グローバルM2Mの実現においては、各国間のモバイルネットワークの分断という大きな課題がある。M2Mのグローバルカバレッジを実現するためには、企業は地域毎に複数のモバイルオペレーターと契約剃る必要がある。このことがM2M導入の敷居を高くしている要因の一つだ。

さらにBerg Insightにおれば、ユニバーサルM2Mネットワークを実現するには2つの道があるという。一つは通信オペレータ同士のコラボレーション。もう一つはサービスプロバイダによるプラットフォームの標準化だ。
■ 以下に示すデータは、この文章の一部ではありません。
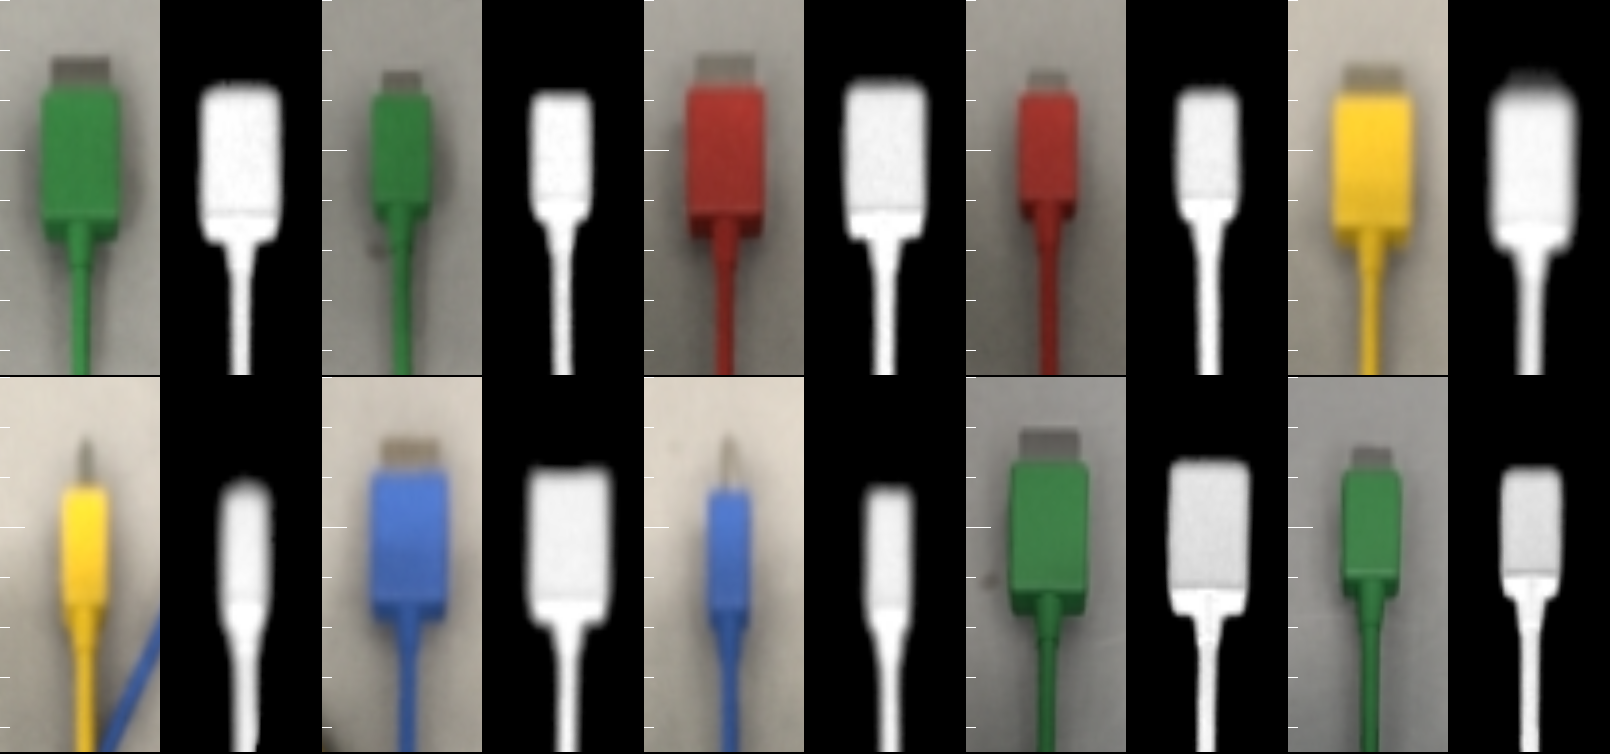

例えばVodafoneは自前のグローバルネットワーク網やパートナーシップを利用して、グローバルM2Mサービスを展開しているが、それでも中国や米国の一部(CDMAを利用するVerizonがパートナーのエリア)はカバーし切れていない。

シンガポールのSingTelはアジアの13カ国で構成される「ブリッジアライアンス」を構築し、M2Mによる法外なローミングコストをこのパートナーシップによって緩和しようとしている。

Customize of verticals

今後予測されているような大きなレベニューを実現するためには、オペレーターは様々な分野における市場の要求を深く理解する必要がある。オペレーターと企業が将来のM2M市場や技術を見据えた、戦略的パートナーシップを締結することが重要だ。またオペレーターは今後起こるであろう「データの大洪水」にも備えなければならない。モバイルネットワークの増強が急務である。

中でも特に、グローバルオペレーターにおいては、異なるプラットフォーム上でのSIMの認証という課題に対処する必要がある。
ここまで

国をまたいだM2Mモバイルネットワークの接続性という課題は、やはりできるだけ早期に解消されなければいけない問題でしょう。例として挙げられているVodafoneは、最も広いカバレッジを持つモバイルネットワークオペレーターですが、それでも中国やブラジルといったM2Mの成長ポテンシャルが最も高いと期待されている国において、永続的なローミングが認められていないという課題によって、グローバルカバレッジは十分実現できていないのが現状とのこと。

M2Mネットワークの真のグローバル化のためにも、こういった障壁は早急に解消されることを願っています。